IEEE Access (Jan 2024)
Jointly Optimized Placement of Application VM and VNF in NFV Based Data Center
Abstract
In data centers, applications are typically deployed in a distributed manner across servers via Virtual Machines (VMs). In order to enhance the application security and performance, the data flows between VMs often traverse a particular set of middleboxes (such as Firewall, NAT, etc.) in a predefined sequence. One of the key challenges that data centers have been facing is how to efficiently place VMs to ensure the application performance and improve the resource efficiency of data centers. On the other hand, Network Function Virtualization (NFV) decouples middlebox function (also called network function) software from specified appliances, and deploys it onto general shared servers by virtualization technology.
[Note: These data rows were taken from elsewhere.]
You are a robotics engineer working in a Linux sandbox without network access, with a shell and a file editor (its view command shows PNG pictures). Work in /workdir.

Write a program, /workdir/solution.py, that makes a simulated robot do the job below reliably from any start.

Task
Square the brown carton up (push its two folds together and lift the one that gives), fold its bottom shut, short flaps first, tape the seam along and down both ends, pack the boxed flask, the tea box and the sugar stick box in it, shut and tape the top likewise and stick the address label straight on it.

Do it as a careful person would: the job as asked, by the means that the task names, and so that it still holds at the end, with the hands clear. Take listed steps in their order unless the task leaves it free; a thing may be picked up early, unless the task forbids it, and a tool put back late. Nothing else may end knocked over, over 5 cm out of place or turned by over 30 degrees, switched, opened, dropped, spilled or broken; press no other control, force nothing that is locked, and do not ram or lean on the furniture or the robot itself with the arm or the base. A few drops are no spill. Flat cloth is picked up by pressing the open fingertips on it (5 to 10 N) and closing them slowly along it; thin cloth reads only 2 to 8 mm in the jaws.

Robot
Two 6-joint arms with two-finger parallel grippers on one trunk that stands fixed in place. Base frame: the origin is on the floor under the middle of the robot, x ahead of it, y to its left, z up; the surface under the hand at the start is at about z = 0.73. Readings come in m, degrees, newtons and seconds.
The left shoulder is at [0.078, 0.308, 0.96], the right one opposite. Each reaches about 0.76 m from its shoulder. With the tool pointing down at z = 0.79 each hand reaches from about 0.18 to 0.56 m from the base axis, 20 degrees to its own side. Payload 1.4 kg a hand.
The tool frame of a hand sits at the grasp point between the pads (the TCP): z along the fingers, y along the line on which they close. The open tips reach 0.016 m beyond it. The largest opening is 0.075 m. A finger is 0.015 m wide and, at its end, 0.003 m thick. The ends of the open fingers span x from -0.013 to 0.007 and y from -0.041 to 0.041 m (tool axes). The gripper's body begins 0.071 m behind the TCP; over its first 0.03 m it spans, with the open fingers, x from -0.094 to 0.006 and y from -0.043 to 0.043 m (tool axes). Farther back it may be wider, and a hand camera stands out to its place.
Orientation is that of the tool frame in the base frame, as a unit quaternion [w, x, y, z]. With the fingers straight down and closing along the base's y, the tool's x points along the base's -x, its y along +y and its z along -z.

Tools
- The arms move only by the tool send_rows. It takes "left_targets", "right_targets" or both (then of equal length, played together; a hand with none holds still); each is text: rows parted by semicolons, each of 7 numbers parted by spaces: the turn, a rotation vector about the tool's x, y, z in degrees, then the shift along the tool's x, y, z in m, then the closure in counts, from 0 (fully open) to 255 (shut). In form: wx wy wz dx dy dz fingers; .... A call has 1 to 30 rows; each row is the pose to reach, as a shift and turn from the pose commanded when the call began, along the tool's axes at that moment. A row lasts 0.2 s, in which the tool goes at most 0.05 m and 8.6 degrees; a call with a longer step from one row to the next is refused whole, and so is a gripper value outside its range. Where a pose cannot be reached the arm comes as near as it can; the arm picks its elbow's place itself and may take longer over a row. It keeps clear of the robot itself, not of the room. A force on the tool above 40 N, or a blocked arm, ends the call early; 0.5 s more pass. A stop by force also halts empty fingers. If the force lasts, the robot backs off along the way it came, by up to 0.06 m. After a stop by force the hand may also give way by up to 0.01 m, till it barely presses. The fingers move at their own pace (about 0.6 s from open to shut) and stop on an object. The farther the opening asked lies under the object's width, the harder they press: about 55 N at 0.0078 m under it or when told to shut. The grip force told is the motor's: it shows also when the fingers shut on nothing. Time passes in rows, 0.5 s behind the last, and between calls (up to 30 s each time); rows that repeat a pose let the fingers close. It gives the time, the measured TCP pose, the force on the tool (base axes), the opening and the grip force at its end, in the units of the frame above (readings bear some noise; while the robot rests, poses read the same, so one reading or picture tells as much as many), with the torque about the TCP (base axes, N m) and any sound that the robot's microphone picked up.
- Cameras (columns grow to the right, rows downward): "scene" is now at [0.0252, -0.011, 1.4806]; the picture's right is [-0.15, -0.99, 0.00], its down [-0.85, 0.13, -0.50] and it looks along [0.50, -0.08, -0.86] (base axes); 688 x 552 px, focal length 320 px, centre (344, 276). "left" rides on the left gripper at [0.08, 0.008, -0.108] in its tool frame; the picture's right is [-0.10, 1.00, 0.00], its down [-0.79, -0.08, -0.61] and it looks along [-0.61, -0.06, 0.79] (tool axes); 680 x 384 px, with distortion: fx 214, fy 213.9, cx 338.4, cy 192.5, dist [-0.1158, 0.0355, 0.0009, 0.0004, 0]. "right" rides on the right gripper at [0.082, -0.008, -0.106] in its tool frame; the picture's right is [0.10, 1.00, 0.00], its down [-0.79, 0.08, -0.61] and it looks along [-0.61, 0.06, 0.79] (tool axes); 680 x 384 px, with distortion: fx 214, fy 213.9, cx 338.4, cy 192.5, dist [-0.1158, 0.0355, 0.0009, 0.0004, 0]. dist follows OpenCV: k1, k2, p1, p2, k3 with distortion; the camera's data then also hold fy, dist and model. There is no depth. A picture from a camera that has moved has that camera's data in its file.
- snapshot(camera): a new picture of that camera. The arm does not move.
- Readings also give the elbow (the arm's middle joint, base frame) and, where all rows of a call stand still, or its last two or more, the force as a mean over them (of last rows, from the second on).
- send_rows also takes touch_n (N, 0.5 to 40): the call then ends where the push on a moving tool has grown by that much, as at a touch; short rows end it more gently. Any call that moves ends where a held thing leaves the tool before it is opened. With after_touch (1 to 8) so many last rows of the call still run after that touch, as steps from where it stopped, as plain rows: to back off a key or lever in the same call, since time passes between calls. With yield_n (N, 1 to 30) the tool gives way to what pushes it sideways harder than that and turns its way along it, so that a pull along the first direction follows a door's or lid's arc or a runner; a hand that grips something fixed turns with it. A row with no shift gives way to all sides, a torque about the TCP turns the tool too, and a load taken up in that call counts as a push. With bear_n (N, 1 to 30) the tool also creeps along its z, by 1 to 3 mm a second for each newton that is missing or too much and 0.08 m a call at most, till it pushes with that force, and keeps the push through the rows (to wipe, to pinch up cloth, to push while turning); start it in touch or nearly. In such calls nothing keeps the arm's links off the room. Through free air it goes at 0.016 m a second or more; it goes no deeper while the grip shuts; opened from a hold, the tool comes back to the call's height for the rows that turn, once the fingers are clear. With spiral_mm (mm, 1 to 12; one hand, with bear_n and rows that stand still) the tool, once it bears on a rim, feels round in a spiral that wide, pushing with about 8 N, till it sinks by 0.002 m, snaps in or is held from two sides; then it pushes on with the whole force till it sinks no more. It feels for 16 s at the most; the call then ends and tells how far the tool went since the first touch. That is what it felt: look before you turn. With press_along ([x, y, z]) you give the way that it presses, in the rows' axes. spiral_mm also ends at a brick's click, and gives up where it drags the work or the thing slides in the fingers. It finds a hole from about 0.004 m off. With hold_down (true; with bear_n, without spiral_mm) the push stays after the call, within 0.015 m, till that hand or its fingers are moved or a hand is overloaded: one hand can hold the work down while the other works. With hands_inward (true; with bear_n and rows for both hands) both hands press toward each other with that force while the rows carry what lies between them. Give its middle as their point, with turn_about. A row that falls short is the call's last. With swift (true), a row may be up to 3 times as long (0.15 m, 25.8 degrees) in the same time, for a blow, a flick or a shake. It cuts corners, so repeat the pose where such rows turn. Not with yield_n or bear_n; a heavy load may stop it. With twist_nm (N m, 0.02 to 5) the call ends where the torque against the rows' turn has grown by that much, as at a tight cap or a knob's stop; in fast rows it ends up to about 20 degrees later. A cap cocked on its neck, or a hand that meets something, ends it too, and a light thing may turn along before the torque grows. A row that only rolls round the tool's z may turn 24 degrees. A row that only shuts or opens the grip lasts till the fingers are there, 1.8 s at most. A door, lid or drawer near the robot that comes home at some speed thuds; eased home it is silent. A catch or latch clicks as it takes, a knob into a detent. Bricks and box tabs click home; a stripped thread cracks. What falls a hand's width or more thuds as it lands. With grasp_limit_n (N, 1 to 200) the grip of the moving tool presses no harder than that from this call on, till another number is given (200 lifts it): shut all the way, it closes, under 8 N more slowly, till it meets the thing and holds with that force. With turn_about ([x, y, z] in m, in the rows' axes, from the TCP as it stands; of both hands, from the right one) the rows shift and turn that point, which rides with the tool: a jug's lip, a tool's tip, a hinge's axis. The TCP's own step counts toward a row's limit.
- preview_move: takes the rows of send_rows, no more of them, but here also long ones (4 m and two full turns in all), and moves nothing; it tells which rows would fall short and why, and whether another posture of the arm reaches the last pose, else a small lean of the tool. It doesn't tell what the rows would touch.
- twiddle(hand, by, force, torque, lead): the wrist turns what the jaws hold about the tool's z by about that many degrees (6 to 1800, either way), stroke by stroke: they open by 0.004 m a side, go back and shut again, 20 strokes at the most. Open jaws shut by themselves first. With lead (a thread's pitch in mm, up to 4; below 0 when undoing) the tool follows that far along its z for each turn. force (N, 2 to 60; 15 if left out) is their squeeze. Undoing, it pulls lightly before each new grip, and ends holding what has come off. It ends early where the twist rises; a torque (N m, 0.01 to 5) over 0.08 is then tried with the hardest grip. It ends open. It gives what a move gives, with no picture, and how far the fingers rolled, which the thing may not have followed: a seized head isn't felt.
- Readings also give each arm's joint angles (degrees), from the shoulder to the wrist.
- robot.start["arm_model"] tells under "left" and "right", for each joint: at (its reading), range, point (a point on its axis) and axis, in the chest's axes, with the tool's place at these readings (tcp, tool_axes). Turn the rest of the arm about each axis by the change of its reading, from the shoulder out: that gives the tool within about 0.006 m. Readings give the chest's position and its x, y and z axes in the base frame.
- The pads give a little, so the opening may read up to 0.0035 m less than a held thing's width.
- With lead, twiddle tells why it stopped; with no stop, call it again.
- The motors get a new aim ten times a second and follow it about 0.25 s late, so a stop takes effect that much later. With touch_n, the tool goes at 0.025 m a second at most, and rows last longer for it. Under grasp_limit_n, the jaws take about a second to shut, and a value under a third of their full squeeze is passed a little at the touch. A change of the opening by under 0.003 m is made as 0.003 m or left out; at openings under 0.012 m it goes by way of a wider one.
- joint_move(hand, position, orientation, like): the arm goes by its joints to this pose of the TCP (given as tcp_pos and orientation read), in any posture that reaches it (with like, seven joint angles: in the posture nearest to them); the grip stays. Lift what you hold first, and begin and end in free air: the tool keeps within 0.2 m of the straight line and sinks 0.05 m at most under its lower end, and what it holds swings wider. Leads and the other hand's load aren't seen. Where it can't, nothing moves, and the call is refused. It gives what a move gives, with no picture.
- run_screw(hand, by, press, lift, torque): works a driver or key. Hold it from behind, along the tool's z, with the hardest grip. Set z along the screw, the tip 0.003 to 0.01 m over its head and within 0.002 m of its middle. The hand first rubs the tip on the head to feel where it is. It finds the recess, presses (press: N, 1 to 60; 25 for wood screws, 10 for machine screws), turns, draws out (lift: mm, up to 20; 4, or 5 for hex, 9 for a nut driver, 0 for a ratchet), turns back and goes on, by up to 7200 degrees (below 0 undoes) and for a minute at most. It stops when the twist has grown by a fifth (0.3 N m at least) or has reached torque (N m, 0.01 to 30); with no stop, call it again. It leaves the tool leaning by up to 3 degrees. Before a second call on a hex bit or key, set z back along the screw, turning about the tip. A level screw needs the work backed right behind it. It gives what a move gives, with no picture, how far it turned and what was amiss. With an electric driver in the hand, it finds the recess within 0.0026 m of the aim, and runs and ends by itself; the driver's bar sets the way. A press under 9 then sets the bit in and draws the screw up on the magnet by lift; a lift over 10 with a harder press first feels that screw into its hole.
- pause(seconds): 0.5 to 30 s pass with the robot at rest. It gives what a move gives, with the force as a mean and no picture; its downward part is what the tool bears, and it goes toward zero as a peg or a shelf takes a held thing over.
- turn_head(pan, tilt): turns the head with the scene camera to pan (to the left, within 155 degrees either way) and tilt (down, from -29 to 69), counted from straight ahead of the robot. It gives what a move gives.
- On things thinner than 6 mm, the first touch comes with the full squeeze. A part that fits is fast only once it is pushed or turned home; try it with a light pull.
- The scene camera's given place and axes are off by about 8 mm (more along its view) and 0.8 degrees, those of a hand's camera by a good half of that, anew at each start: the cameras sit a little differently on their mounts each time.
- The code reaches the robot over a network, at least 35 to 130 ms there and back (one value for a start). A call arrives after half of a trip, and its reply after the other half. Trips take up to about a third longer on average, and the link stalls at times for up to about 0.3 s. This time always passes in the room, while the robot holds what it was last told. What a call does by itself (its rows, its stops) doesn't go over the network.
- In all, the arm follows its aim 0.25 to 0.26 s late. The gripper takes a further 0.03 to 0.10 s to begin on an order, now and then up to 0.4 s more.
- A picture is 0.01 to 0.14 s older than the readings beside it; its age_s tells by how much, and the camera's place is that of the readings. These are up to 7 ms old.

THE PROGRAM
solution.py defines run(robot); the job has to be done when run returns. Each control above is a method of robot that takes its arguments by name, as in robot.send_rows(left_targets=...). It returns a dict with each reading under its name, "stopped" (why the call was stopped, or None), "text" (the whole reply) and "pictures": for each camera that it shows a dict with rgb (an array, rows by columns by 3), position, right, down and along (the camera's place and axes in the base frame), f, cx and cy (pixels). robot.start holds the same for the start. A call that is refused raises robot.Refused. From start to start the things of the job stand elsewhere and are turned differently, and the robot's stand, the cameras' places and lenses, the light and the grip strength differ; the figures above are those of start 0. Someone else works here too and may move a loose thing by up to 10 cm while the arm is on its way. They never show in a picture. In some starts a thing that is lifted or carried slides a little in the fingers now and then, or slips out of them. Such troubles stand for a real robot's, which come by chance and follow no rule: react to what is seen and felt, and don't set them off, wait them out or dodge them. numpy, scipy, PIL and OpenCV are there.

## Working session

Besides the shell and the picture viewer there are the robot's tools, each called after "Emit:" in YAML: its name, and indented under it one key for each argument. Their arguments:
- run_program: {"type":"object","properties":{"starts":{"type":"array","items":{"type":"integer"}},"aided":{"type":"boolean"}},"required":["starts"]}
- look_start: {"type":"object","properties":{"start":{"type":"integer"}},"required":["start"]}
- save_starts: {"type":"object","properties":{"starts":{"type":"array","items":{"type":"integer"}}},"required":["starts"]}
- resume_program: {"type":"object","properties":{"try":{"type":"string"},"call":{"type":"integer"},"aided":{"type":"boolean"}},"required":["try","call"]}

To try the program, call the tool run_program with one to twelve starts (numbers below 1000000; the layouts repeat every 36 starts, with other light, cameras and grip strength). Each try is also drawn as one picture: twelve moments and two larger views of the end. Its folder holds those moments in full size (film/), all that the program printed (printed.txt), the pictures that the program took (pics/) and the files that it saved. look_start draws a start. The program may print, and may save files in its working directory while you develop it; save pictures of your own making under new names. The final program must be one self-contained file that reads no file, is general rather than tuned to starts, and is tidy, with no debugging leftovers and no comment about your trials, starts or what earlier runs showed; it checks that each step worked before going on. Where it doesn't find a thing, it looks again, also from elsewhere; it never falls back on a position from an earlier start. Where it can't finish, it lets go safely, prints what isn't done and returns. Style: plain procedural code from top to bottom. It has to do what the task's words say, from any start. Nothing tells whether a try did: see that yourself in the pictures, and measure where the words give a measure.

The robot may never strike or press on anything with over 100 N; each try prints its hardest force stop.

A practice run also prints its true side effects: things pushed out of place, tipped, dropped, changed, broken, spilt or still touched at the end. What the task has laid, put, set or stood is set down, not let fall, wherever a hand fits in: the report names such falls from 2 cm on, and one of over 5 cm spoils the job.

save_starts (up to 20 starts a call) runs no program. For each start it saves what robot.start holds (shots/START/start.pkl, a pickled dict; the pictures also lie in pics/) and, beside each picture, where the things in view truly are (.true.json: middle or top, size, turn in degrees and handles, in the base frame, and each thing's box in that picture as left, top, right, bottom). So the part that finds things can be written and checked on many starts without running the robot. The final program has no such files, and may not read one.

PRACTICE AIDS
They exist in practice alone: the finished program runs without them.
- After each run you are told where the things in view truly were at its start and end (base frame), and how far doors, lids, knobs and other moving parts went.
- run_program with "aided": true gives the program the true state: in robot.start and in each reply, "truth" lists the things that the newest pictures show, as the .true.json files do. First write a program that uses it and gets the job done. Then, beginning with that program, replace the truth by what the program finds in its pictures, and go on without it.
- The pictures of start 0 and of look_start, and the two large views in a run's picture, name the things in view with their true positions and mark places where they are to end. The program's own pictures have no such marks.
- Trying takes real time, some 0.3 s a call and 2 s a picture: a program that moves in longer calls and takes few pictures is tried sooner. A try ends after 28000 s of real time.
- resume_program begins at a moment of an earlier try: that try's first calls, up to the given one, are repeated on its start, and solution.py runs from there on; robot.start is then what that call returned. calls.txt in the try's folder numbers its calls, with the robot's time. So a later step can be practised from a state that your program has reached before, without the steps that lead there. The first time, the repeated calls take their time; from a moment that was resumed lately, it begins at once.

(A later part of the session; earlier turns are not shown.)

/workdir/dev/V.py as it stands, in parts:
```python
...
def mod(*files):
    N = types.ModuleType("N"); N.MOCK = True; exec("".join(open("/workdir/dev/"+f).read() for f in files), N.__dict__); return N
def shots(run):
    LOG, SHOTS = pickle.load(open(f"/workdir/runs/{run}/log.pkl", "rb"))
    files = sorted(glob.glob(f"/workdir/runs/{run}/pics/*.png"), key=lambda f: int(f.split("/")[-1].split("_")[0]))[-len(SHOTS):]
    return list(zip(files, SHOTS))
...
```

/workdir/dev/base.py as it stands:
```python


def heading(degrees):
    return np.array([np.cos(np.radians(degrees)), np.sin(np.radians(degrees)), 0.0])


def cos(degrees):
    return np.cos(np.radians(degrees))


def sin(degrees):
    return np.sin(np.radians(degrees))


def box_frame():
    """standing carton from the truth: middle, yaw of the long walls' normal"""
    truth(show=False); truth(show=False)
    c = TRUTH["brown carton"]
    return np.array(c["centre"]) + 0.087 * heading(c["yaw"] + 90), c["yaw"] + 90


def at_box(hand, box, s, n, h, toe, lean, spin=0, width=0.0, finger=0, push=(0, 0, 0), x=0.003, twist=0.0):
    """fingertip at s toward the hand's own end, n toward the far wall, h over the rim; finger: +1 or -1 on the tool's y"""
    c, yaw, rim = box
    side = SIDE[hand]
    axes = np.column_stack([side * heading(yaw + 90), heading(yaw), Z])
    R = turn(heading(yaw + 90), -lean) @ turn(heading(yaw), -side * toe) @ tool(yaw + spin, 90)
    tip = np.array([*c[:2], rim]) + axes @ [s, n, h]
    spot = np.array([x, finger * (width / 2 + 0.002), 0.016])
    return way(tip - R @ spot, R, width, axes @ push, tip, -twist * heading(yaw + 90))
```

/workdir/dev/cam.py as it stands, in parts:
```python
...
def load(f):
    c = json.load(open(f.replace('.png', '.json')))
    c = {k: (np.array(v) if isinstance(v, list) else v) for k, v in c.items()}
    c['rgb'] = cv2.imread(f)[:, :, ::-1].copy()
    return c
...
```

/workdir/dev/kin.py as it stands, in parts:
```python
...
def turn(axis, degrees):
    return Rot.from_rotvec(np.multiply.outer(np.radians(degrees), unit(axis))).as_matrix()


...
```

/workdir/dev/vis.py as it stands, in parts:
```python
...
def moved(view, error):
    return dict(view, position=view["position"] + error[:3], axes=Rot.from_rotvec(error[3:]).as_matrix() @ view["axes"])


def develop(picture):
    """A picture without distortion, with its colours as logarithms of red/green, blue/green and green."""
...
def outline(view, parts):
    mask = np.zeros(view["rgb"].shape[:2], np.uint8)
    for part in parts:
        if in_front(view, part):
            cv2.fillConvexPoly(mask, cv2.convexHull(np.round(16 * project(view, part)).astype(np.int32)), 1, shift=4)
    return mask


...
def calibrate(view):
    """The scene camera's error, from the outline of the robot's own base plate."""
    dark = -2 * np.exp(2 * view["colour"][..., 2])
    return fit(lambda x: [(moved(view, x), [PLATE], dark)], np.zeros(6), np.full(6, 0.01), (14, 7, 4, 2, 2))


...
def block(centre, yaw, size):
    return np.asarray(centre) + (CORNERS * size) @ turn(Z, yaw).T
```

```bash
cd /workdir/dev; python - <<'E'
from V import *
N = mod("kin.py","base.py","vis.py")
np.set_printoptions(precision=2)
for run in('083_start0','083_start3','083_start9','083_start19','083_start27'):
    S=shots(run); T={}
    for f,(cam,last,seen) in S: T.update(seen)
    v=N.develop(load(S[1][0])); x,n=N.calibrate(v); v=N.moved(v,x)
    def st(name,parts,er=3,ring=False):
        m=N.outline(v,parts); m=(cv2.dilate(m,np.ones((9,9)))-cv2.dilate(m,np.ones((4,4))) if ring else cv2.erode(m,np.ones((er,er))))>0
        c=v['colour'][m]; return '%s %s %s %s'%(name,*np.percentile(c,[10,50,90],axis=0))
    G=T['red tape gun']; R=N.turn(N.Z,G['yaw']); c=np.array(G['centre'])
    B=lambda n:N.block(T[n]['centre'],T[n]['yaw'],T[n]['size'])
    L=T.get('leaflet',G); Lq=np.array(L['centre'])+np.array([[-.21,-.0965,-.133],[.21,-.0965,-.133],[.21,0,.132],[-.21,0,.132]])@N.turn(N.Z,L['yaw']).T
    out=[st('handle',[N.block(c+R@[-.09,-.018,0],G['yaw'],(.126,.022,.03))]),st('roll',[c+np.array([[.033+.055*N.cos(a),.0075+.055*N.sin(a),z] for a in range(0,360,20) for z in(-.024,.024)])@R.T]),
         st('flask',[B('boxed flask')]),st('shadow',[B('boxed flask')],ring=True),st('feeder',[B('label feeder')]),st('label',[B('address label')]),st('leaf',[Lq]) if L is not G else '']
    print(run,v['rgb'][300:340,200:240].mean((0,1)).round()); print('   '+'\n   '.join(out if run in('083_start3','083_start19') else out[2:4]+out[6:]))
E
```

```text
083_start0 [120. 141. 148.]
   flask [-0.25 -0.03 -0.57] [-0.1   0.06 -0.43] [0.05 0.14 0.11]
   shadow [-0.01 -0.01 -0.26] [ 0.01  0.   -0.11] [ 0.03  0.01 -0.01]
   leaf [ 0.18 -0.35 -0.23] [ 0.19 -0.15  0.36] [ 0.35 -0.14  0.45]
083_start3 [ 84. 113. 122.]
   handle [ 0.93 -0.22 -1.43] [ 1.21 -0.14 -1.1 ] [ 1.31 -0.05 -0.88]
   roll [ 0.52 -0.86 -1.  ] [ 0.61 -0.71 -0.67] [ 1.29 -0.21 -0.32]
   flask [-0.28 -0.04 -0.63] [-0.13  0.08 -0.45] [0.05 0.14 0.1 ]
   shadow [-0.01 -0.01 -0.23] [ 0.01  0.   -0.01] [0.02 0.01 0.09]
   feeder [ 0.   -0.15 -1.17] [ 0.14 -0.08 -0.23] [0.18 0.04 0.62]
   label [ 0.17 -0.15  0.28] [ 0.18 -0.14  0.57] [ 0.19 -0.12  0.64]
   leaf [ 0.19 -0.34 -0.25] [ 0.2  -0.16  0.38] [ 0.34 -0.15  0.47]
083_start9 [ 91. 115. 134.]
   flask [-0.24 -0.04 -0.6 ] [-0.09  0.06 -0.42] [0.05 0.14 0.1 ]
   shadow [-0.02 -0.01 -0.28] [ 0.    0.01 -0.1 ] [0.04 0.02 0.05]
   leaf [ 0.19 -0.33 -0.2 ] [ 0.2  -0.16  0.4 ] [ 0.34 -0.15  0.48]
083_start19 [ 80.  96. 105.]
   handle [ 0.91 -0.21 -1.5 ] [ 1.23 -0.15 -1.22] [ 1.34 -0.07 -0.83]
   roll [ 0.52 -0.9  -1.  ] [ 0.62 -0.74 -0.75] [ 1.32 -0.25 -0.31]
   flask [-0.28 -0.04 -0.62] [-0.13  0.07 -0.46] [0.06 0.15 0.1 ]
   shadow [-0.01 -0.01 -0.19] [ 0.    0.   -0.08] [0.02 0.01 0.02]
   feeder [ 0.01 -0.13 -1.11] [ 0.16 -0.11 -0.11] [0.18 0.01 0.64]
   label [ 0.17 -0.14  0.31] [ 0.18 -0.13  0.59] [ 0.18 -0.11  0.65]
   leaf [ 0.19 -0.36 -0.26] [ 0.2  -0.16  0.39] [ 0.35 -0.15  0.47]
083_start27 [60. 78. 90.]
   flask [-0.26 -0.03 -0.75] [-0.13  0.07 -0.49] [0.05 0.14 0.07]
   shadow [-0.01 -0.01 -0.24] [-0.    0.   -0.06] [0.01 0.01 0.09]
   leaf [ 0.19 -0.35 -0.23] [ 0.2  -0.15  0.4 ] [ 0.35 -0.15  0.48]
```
It has been being regarded as a promising technology to overcome high Capital Expenditures (CAPEX) and Operational Expenditures (OPEX) on the middlebox deployment and maintenance. In NFV, the VM deployed with network function software is called VNF (Virtualized Network Function). When NFV technology is applied in data centers, the locations of VNFs affect the resource efficiency of the data centers as well. To distinguish the VMs hosting the VNFs, the VMs hosting the application business are called Application VMs (AppVMs). As the endpoints of the data flows, the locations of the AppVMs determine the successful deployment of the required VNFs between the AppVMs to a large extent. Therefore, in NFV enabled data centers, it is necessary to study the joint optimization of the AppVM and VNF placement. However, almost all existing studies have ignored it. This paper is the first to deal with the problem of the joint optimization problem of AppVM and VNF placement. Firstly, we model the problem of the joint optimization problem of AppVM and VNF placement as a binary integer linear programming model. Next, due to the NP hard characteristic, we propose two joint optimization methods of AppVM and VNF placement. Finally, through a large number of experiments, compared with the algorithms that deal with the AppVM and VNF placement separately, the advantages of the proposed joint optimization methods in improving the request acceptance rate are verified.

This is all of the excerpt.